INC: But the critical challenge was the time needed to raise the slower-growing wild pigs. That was the main reason Magruder was hybridizing them with domestic breeds...Because it was impossible to compete on price with factory farms, he and Scharffenberger needed to emphasize the superior flavor, romantic origins, and old-fashioned livestock-raising techniques of their product.
Mangalitsa and Iberico are successfully produced on "factory farms". They are cheaper (per pound of pork) and taste better than pigs like Scharffenberger's - explaining why the Hungarians and Spanish bred them into existence, from the half-wild pigs that Scharffenberger favors.

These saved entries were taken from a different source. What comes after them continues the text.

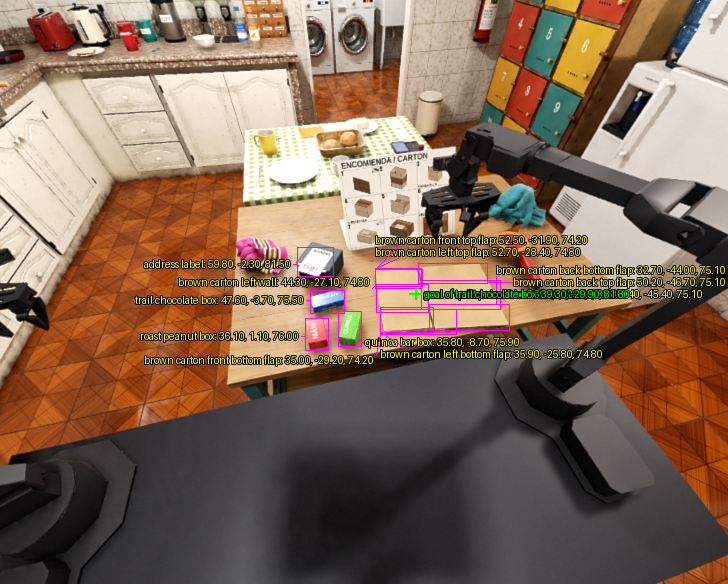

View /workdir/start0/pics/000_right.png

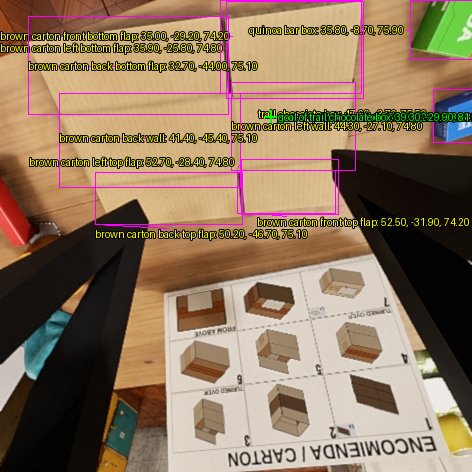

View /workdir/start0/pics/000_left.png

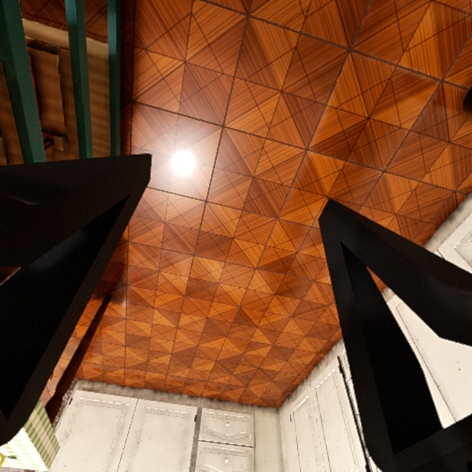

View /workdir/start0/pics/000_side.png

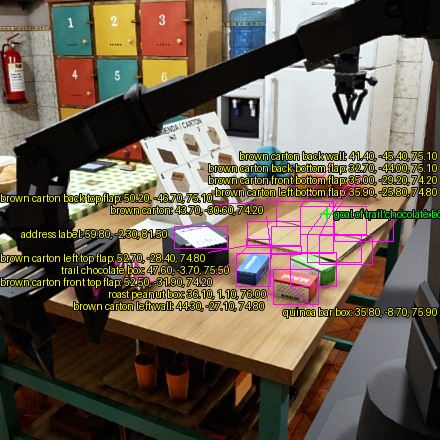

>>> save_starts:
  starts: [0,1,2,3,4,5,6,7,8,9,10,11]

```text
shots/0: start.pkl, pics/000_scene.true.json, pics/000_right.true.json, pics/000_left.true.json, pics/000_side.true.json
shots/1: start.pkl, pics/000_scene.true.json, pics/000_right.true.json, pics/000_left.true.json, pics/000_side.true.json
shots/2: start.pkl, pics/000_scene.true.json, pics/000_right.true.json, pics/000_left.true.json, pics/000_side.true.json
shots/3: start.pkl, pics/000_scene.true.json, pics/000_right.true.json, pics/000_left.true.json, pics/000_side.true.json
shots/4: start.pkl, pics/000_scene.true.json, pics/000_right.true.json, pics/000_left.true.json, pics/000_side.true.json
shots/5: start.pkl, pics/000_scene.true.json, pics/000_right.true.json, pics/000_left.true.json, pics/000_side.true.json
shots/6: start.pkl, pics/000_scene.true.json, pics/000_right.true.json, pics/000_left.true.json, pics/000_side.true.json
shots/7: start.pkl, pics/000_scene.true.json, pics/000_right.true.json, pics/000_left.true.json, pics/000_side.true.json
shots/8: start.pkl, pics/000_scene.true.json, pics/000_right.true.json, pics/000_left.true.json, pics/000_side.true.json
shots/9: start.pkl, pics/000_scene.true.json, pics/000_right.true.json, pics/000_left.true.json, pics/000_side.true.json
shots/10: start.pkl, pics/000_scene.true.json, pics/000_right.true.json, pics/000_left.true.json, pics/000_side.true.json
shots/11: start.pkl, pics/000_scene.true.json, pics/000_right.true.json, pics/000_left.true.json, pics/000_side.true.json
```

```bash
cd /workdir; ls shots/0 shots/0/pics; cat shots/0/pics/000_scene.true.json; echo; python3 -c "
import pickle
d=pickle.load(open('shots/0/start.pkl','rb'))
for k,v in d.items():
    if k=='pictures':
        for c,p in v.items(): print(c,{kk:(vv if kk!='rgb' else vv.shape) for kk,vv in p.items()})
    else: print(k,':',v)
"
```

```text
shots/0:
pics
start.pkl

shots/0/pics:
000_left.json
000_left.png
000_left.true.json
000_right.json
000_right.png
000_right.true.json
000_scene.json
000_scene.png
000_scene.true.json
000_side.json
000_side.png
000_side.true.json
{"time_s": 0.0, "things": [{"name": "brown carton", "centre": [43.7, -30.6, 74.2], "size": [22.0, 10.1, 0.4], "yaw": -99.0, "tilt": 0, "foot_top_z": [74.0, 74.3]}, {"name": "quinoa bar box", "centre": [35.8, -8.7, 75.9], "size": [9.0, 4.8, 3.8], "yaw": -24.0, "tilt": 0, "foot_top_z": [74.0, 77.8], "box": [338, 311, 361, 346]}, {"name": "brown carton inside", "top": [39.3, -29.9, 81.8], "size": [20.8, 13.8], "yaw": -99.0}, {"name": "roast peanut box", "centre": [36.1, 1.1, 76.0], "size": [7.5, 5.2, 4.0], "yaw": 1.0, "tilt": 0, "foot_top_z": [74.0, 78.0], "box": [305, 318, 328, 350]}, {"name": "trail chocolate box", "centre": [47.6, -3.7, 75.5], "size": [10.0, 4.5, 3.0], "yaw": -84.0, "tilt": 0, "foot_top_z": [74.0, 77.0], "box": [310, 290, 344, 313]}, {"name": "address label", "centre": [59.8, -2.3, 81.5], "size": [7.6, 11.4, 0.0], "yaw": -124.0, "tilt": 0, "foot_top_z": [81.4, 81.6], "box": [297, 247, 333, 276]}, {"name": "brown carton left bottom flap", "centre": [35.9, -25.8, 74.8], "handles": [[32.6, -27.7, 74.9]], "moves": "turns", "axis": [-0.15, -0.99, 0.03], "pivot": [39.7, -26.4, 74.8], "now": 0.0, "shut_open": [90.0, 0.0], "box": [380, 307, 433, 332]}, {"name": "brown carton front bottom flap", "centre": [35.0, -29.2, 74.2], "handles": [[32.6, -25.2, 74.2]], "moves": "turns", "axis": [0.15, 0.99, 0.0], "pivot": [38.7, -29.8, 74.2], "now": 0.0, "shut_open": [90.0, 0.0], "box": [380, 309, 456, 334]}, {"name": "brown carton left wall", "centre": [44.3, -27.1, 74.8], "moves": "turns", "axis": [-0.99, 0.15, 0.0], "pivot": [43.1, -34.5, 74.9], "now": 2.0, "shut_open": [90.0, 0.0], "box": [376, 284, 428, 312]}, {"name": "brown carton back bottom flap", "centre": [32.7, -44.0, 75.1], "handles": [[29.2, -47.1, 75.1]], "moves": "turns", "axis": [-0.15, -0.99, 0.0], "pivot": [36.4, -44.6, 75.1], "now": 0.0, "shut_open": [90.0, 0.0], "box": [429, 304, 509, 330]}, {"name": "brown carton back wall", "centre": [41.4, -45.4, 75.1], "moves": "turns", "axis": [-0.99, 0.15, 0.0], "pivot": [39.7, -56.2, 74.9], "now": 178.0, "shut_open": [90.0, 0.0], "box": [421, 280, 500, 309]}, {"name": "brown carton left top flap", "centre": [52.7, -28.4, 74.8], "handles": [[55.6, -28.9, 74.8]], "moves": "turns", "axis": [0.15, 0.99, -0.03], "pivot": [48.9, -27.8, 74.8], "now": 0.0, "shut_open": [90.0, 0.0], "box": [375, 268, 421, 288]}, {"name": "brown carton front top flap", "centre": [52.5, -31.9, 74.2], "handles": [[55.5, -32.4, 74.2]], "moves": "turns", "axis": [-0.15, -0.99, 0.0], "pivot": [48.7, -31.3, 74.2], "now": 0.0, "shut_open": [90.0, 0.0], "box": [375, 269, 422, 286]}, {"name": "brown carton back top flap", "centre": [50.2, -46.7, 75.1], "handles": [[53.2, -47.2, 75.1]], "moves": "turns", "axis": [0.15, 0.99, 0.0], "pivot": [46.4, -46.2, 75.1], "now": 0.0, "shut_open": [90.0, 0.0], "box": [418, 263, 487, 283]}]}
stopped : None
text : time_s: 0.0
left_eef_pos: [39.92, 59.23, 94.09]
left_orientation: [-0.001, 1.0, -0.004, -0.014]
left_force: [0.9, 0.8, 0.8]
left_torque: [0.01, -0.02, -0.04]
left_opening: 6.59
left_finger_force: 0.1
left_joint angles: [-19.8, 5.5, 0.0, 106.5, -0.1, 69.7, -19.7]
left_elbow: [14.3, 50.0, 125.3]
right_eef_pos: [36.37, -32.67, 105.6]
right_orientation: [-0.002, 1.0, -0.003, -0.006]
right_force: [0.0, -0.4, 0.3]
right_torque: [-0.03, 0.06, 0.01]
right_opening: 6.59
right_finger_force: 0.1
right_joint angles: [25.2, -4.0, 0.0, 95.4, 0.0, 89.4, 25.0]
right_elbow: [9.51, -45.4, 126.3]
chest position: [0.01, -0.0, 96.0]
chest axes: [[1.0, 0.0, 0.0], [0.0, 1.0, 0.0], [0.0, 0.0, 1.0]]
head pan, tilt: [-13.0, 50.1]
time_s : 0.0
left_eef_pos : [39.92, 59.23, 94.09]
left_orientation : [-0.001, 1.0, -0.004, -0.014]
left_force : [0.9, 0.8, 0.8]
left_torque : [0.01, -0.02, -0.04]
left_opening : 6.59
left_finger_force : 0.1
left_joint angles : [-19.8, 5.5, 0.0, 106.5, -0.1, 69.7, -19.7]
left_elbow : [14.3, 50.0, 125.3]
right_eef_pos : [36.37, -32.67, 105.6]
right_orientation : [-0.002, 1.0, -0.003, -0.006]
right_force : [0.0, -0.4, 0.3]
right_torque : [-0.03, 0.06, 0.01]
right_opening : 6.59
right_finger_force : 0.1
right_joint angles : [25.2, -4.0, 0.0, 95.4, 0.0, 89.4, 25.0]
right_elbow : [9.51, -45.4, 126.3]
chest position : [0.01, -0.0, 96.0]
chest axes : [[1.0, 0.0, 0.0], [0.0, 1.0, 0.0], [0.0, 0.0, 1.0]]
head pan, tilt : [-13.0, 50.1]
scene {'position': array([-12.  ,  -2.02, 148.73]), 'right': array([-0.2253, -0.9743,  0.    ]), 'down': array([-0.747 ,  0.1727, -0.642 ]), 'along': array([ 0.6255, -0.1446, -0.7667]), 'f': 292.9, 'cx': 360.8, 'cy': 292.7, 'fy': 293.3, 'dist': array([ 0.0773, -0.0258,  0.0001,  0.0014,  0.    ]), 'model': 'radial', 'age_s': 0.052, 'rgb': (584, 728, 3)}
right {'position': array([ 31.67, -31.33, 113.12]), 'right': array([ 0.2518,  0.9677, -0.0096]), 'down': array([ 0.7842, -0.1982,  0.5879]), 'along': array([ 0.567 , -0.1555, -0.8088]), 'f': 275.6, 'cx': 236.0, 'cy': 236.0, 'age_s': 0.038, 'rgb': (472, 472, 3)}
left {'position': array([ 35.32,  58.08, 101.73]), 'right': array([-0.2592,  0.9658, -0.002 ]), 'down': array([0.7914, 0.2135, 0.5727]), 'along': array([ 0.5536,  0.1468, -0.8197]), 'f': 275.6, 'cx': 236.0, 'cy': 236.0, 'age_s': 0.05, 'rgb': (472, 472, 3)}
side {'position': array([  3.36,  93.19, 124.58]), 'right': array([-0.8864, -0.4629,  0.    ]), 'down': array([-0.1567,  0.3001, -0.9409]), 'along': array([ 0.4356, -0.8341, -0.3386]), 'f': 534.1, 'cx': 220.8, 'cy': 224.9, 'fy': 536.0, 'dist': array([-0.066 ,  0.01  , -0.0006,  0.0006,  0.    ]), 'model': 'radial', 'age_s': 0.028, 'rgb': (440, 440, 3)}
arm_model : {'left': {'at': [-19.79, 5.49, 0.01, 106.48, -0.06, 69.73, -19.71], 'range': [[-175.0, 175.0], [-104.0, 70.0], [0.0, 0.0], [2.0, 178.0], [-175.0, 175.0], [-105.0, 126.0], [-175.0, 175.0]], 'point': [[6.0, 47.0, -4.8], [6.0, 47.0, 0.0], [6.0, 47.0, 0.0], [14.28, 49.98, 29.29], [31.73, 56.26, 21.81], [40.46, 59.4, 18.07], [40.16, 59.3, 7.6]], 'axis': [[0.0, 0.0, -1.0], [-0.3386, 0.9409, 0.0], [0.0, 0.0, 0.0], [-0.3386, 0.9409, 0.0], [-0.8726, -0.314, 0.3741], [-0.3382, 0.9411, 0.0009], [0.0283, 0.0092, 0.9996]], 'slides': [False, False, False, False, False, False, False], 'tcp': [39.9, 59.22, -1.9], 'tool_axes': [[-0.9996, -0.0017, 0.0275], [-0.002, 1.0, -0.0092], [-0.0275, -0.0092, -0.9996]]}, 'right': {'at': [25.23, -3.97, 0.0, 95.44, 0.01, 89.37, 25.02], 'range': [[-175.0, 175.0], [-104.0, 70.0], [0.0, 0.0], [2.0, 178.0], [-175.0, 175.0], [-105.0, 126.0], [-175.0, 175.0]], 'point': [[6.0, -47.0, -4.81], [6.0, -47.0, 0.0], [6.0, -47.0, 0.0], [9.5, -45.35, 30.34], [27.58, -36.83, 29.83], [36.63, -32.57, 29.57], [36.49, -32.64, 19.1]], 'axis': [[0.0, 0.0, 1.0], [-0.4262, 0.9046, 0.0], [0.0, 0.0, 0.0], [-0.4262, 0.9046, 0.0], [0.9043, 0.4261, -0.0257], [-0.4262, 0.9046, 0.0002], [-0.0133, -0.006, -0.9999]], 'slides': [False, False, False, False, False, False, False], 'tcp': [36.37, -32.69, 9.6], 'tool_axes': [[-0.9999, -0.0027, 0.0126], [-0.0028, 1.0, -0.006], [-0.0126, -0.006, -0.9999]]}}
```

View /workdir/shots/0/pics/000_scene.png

INC: "My plan, just like the early days of the chocolate business, is to approve a production model," he said. "And then to see what would happen with a very limited commercialization...The acorns, the historic Spanish breed, the traditional curing: He knew that a good story would get customers (and people like me) interested. But if he wanted to keep them coming back, he would have to concoct a product that was reliable, affordable, and -- most important of all -- delicious.

Spanish producers have already constructed a production system that producers 2 million head of super-premium lard-type hogs a year. Scharffenberger seems to want to produce products like them, but he's using very different methods. The European lard-type sector is a mature industry with economies of scale that produces excellent food efficiently. I expect that if Scharffenberger continues working with pigs, he'll move closer and closer to that proven system.